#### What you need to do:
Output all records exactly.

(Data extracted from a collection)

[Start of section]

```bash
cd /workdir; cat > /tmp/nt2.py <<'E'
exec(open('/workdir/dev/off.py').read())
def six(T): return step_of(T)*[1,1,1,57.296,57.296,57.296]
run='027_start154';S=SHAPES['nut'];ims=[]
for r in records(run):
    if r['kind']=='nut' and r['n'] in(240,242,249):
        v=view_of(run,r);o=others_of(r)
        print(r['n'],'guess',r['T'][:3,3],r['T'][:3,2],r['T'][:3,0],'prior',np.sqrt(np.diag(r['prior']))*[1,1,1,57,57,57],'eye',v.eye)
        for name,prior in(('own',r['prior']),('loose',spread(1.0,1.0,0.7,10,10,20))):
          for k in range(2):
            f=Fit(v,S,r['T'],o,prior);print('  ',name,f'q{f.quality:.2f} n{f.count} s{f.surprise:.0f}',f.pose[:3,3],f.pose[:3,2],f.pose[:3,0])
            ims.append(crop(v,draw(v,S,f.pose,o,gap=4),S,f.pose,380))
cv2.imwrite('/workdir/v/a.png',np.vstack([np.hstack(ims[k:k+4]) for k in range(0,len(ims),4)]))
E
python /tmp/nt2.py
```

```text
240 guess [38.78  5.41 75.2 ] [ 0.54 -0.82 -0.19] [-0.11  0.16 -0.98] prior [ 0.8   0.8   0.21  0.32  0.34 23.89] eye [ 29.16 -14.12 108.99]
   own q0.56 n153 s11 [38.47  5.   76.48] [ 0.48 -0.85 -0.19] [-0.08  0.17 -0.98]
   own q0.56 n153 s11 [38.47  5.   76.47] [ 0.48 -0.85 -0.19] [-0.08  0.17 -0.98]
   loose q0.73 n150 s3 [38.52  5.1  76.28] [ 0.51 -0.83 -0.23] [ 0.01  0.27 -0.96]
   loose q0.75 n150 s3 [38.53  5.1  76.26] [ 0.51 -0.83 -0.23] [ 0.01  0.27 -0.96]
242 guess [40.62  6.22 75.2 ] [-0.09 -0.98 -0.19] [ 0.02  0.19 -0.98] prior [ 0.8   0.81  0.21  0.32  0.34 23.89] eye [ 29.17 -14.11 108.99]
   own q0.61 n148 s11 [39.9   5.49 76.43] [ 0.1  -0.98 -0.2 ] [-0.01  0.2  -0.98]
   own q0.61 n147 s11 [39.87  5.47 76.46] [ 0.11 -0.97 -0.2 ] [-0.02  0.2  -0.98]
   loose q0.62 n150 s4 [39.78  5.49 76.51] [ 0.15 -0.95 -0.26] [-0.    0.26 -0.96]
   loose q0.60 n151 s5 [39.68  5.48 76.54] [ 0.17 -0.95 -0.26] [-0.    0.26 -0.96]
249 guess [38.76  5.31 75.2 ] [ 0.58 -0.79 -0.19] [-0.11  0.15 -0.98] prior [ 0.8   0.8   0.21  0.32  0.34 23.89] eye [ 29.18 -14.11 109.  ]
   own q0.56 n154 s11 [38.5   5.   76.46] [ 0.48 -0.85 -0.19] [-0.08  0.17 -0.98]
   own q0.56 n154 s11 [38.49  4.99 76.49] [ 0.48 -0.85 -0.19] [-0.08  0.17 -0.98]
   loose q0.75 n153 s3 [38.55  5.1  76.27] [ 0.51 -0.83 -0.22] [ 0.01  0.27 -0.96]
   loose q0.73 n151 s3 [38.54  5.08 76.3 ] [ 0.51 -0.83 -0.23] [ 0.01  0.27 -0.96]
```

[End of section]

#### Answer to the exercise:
```bash
cd /workdir; cat > /tmp/nt2.py <<'E'
exec(open('/workdir/dev/off.py').read())
def six(T): return step_of(T)*[1,1,1,57.296,57.296,57.296]
run='027_start154';S=SHAPES['nut'];ims=[]
for r in records(run):
    if r['kind']=='nut' and r['n'] in(240,242,249):
        v=view_of(run,r);o=others_of(r)
        print(r['n'],'guess',r['T'][:3,3],r['T'][:3,2],r['T'][:3,0],'prior',np.sqrt(np.diag(r['prior']))*[1,1,1,57,57,57],'eye',v.eye)
        for name,prior in(('own',r['prior']),('loose',spread(1.0,1.0,0.7,10,10,20))):
          for k in range(2):
            f=Fit(v,S,r['T'],o,prior);print('  ',name,f'q{f.quality:.2f} n{f.count} s{f.surprise:.0f}',f.pose[:3,3],f.pose[:3,2],f.pose[:3,0])
            ims.append(crop(v,draw(v,S,f.pose,o,gap=4),S,f.pose,380))
cv2.imwrite('/workdir/v/a.png',np.vstack([np.hstack(ims[k:k+4]) for k in range(0,len(ims),4)]))
E
python /tmp/nt2.py
```

```text
240 guess [38.78  5.41 75.2 ] [ 0.54 -0.82 -0.19] [-0.11  0.16 -0.98] prior [ 0.8   0.8   0.21  0.32  0.34 23.89] eye [ 29.16 -14.12 108.99]
   own q0.56 n153 s11 [38.47  5.   76.48] [ 0.48 -0.85 -0.19] [-0.08  0.17 -0.98]
   own q0.56 n153 s11 [38.47  5.   76.47] [ 0.48 -0.85 -0.19] [-0.08  0.17 -0.98]
   loose q0.73 n150 s3 [38.52  5.1  76.28] [ 0.51 -0.83 -0.23] [ 0.01  0.27 -0.96]
   loose q0.75 n150 s3 [38.53  5.1  76.26] [ 0.51 -0.83 -0.23] [ 0.01  0.27 -0.96]
242 guess [40.62  6.22 75.2 ] [-0.09 -0.98 -0.19] [ 0.02  0.19 -0.98] prior [ 0.8   0.81  0.21  0.32  0.34 23.89] eye [ 29.17 -14.11 108.99]
   own q0.61 n148 s11 [39.9   5.49 76.43] [ 0.1  -0.98 -0.2 ] [-0.01  0.2  -0.98]
   own q0.61 n147 s11 [39.87  5.47 76.46] [ 0.11 -0.97 -0.2 ] [-0.02  0.2  -0.98]
   loose q0.62 n150 s4 [39.78  5.49 76.51] [ 0.15 -0.95 -0.26] [-0.    0.26 -0.96]
   loose q0.60 n151 s5 [39.68  5.48 76.54] [ 0.17 -0.95 -0.26] [-0.    0.26 -0.96]
249 guess [38.76  5.31 75.2 ] [ 0.58 -0.79 -0.19] [-0.11  0.15 -0.98] prior [ 0.8   0.8   0.21  0.32  0.34 23.89] eye [ 29.18 -14.11 109.  ]
   own q0.56 n154 s11 [38.5   5.   76.46] [ 0.48 -0.85 -0.19] [-0.08  0.17 -0.98]
   own q0.56 n154 s11 [38.49  4.99 76.49] [ 0.48 -0.85 -0.19] [-0.08  0.17 -0.98]
   loose q0.75 n153 s3 [38.55  5.1  76.27] [ 0.51 -0.83 -0.22] [ 0.01  0.27 -0.96]
   loose q0.73 n151 s3 [38.54  5.08 76.3 ] [ 0.51 -0.83 -0.23] [ 0.01  0.27 -0.96]
```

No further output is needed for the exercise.